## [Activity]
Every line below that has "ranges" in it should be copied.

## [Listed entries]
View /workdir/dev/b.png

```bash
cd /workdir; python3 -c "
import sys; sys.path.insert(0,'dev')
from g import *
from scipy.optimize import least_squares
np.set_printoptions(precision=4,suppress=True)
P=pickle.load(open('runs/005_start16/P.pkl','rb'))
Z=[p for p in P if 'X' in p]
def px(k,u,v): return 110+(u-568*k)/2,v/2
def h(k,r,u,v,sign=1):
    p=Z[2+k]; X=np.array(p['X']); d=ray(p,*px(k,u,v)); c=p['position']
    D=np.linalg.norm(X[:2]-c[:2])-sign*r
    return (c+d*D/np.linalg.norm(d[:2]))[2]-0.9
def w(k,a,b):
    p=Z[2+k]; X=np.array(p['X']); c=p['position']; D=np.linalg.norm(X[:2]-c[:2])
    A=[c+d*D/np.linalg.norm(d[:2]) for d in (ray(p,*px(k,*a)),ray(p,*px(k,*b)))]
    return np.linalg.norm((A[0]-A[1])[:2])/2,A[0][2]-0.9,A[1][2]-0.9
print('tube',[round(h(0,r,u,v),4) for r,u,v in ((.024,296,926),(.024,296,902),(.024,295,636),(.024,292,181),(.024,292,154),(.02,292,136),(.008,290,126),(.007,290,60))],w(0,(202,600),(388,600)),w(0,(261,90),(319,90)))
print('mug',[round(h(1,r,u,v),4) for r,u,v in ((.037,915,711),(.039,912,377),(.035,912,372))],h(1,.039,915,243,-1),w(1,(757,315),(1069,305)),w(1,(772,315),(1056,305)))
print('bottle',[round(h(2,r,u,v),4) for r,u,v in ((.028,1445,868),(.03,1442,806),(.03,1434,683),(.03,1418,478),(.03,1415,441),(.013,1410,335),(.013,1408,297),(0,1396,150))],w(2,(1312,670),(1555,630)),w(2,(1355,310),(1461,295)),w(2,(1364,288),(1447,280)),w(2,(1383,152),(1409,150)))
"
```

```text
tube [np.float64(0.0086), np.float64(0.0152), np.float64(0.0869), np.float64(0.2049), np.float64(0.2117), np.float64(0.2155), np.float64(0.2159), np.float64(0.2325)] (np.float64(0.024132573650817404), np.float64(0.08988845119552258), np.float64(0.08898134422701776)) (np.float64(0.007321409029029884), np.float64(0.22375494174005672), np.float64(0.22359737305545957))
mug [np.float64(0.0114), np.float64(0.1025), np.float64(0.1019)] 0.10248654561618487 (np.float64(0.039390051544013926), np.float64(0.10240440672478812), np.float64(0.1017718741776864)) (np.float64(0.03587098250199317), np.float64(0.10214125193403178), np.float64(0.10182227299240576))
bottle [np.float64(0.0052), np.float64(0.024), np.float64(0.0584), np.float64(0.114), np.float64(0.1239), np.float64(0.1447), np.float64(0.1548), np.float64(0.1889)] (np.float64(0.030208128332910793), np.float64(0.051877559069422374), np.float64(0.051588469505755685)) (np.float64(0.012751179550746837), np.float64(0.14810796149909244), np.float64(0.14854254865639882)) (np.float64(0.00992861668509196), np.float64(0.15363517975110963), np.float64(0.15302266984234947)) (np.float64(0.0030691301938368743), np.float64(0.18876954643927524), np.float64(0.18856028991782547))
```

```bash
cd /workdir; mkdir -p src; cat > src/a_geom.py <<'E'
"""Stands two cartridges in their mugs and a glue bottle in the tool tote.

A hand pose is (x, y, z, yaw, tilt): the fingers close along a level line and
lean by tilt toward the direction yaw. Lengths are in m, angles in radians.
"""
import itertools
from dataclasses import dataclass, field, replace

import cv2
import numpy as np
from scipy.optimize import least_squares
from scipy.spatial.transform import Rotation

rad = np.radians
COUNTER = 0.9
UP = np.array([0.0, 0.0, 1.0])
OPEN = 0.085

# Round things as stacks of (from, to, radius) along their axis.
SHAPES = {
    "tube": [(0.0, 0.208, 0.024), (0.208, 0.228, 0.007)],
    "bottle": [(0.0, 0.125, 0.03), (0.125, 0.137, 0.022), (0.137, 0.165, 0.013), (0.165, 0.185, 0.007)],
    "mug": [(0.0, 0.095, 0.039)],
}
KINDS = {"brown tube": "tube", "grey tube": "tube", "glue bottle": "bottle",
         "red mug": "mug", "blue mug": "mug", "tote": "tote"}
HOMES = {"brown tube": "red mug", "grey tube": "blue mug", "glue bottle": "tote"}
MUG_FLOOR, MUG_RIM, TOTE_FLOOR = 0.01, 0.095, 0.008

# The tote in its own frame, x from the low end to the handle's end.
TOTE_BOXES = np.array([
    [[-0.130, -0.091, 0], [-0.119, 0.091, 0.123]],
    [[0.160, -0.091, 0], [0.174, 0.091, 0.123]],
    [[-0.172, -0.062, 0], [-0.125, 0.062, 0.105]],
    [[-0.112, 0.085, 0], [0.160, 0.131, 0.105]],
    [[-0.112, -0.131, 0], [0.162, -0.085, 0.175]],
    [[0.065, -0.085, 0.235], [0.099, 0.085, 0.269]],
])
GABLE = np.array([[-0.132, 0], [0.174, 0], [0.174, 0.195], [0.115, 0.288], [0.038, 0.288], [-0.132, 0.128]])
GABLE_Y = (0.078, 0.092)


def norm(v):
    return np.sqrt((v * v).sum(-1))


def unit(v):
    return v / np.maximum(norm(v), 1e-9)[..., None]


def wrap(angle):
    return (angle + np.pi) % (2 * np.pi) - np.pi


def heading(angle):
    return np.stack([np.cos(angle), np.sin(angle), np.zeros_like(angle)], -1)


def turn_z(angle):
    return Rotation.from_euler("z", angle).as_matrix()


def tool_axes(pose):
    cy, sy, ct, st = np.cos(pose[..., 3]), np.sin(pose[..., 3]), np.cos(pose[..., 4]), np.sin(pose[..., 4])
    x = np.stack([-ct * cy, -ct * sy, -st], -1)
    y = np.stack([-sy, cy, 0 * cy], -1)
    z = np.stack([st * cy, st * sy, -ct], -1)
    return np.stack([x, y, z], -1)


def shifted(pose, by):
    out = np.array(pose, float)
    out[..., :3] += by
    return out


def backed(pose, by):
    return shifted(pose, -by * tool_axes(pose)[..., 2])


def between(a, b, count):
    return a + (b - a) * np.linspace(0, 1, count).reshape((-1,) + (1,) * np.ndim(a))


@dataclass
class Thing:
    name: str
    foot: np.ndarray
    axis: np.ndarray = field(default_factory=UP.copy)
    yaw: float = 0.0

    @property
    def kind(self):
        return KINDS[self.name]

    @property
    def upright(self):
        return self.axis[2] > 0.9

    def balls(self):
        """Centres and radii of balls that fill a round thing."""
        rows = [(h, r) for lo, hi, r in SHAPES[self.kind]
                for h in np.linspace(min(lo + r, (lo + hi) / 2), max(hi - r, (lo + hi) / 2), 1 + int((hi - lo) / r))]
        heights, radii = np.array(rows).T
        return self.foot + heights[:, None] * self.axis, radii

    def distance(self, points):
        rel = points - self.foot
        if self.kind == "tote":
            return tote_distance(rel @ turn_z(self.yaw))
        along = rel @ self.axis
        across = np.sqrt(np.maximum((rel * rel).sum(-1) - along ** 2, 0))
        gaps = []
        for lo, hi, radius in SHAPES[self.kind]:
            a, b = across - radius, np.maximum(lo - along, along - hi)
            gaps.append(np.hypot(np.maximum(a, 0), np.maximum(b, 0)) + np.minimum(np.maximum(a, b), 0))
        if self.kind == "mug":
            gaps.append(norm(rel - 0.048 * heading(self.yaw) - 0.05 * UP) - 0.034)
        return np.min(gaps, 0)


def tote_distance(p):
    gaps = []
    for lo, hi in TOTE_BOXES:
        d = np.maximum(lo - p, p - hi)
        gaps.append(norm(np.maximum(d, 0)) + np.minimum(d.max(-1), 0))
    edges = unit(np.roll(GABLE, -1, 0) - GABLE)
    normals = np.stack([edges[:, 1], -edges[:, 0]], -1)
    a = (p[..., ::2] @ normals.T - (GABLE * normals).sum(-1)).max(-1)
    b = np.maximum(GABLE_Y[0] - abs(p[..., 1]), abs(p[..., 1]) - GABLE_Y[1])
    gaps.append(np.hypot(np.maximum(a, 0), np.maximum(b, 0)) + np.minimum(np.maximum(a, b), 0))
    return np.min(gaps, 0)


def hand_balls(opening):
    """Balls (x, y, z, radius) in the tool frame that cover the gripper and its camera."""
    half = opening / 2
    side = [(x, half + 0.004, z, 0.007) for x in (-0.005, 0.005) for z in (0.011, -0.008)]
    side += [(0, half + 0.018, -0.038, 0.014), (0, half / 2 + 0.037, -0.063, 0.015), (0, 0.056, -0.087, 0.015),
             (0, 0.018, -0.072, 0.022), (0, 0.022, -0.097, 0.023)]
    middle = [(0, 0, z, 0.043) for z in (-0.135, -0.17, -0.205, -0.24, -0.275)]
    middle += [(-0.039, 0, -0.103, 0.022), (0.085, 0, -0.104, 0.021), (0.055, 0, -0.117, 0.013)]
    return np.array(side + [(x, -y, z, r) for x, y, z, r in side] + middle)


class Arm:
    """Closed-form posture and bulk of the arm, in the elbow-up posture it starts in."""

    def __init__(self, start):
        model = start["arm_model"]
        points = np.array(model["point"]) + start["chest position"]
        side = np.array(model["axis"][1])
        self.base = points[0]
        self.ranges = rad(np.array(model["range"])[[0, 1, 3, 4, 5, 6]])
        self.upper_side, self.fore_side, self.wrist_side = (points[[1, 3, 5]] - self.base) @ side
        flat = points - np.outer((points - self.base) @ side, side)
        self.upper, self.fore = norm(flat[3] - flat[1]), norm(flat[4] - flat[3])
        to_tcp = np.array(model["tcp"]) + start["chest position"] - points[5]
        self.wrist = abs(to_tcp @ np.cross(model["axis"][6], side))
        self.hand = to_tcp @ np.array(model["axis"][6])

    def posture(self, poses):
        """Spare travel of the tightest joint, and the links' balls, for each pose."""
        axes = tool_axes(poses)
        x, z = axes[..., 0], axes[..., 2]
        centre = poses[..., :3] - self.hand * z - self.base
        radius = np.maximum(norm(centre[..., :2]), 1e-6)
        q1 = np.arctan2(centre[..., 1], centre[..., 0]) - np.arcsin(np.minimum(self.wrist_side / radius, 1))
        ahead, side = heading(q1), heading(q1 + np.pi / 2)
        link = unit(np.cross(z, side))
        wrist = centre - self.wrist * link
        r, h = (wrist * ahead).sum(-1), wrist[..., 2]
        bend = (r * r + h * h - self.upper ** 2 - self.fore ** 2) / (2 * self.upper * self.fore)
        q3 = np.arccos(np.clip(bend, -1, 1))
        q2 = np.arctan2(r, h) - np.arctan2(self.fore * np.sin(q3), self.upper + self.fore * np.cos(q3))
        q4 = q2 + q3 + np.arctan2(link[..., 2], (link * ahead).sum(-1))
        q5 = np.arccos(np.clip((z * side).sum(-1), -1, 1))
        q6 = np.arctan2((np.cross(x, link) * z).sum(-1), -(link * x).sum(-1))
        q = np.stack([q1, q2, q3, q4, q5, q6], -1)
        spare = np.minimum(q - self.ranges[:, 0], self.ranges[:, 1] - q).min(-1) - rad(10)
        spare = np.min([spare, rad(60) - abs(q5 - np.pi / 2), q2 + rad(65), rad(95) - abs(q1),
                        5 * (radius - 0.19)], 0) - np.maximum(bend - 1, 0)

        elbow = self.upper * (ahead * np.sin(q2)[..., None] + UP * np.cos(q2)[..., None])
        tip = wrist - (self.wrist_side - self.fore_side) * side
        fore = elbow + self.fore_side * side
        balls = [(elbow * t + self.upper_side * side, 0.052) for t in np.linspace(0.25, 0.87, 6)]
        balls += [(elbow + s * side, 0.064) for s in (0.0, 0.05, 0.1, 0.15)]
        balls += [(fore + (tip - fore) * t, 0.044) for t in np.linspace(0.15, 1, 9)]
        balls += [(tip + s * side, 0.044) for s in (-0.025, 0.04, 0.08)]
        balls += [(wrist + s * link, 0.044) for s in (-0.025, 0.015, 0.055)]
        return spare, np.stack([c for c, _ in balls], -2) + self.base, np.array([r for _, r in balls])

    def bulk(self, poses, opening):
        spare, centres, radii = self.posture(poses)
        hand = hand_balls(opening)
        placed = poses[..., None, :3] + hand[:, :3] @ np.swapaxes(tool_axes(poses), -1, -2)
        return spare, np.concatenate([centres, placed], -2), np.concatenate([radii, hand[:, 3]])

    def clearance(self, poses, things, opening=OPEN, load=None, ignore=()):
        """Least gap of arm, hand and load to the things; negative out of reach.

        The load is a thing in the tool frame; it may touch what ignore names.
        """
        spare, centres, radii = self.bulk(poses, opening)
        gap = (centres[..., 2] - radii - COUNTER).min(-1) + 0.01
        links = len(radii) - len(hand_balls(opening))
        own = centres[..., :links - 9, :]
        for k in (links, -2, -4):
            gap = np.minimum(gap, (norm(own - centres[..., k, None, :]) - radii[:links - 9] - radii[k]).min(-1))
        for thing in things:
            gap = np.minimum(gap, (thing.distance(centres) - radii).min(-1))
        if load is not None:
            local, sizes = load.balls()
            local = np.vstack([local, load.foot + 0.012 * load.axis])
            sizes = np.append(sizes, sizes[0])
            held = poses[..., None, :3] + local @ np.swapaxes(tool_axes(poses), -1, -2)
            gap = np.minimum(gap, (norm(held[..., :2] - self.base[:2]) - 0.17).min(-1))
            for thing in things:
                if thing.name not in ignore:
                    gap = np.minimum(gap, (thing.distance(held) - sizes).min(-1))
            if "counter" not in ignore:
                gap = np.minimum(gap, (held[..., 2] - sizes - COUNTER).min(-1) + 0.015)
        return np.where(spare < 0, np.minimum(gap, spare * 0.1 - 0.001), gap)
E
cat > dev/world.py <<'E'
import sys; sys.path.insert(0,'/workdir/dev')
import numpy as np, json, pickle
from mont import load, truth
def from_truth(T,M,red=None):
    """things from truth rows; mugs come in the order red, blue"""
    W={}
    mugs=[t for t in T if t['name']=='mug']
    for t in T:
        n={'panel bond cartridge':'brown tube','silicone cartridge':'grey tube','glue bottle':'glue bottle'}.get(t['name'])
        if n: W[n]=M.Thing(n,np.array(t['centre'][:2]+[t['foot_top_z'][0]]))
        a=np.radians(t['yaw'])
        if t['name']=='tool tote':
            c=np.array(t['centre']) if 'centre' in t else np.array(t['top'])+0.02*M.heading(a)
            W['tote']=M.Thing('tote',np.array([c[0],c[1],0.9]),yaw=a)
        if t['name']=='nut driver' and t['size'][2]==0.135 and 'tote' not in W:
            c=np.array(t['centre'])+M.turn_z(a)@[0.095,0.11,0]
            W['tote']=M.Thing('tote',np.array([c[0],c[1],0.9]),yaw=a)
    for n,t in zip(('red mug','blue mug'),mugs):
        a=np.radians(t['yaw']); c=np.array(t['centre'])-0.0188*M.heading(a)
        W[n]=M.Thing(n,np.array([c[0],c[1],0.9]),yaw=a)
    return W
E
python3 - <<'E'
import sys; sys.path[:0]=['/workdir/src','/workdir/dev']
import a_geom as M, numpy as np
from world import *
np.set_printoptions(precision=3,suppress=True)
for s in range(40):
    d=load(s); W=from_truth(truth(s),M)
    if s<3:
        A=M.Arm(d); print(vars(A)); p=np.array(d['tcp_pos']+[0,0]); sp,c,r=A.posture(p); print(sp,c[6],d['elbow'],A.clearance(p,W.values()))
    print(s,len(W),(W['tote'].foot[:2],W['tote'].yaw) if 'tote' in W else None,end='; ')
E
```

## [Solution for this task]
        self.ranges = rad(np.array(model["range"])[[0, 1, 3, 4, 5, 6]])
        spare = np.minimum(q - self.ranges[:, 0], self.ranges[:, 1] - q).min(-1) - rad(10)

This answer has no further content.